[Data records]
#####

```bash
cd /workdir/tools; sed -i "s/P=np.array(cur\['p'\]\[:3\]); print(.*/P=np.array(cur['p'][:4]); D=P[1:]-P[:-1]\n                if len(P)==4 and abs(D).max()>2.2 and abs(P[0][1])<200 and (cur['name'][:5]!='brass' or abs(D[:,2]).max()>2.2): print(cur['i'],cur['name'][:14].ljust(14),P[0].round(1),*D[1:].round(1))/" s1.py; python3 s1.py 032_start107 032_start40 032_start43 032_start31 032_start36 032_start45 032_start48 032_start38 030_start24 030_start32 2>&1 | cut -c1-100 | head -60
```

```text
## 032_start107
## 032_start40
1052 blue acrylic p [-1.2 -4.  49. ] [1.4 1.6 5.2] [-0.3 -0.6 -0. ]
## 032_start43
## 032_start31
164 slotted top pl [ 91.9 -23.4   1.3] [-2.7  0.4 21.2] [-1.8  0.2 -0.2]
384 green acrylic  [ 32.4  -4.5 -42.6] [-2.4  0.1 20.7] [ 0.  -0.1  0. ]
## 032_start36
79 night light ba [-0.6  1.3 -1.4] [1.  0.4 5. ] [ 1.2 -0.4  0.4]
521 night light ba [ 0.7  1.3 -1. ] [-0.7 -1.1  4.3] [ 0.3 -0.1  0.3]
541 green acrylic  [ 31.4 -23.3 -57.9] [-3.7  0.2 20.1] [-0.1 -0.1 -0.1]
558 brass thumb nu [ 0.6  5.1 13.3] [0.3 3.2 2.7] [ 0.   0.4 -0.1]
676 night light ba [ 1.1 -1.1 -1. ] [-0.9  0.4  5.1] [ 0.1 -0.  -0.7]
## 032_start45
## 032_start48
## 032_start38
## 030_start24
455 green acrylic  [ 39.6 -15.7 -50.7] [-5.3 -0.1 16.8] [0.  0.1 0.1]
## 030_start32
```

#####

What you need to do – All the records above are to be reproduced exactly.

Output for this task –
```bash
cd /workdir/tools; sed -i "s/P=np.array(cur\['p'\]\[:3\]); print(.*/P=np.array(cur['p'][:4]); D=P[1:]-P[:-1]\n                if len(P)==4 and abs(D).max()>2.2 and abs(P[0][1])<200 and (cur['name'][:5]!='brass' or abs(D[:,2]).max()>2.2): print(cur['i'],cur['name'][:14].ljust(14),P[0].round(1),*D[1:].round(1))/" s1.py; python3 s1.py 032_start107 032_start40 032_start43 032_start31 032_start36 032_start45 032_start48 032_start38 030_start24 030_start32 2>&1 | cut -c1-100 | head -60
```

```text
## 032_start107
## 032_start40
1052 blue acrylic p [-1.2 -4.  49. ] [1.4 1.6 5.2] [-0.3 -0.6 -0. ]
## 032_start43
## 032_start31
164 slotted top pl [ 91.9 -23.4   1.3] [-2.7  0.4 21.2] [-1.8  0.2 -0.2]
384 green acrylic  [ 32.4  -4.5 -42.6] [-2.4  0.1 20.7] [ 0.  -0.1  0. ]
## 032_start36
79 night light ba [-0.6  1.3 -1.4] [1.  0.4 5. ] [ 1.2 -0.4  0.4]
521 night light ba [ 0.7  1.3 -1. ] [-0.7 -1.1  4.3] [ 0.3 -0.1  0.3]
541 green acrylic  [ 31.4 -23.3 -57.9] [-3.7  0.2 20.1] [-0.1 -0.1 -0.1]
558 brass thumb nu [ 0.6  5.1 13.3] [0.3 3.2 2.7] [ 0.   0.4 -0.1]
676 night light ba [ 1.1 -1.1 -1. ] [-0.9  0.4  5.1] [ 0.1 -0.  -0.7]
## 032_start45
## 032_start48
## 032_start38
## 030_start24
455 green acrylic  [ 39.6 -15.7 -50.7] [-5.3 -0.1 16.8] [0.  0.1 0.1]
## 030_start32
```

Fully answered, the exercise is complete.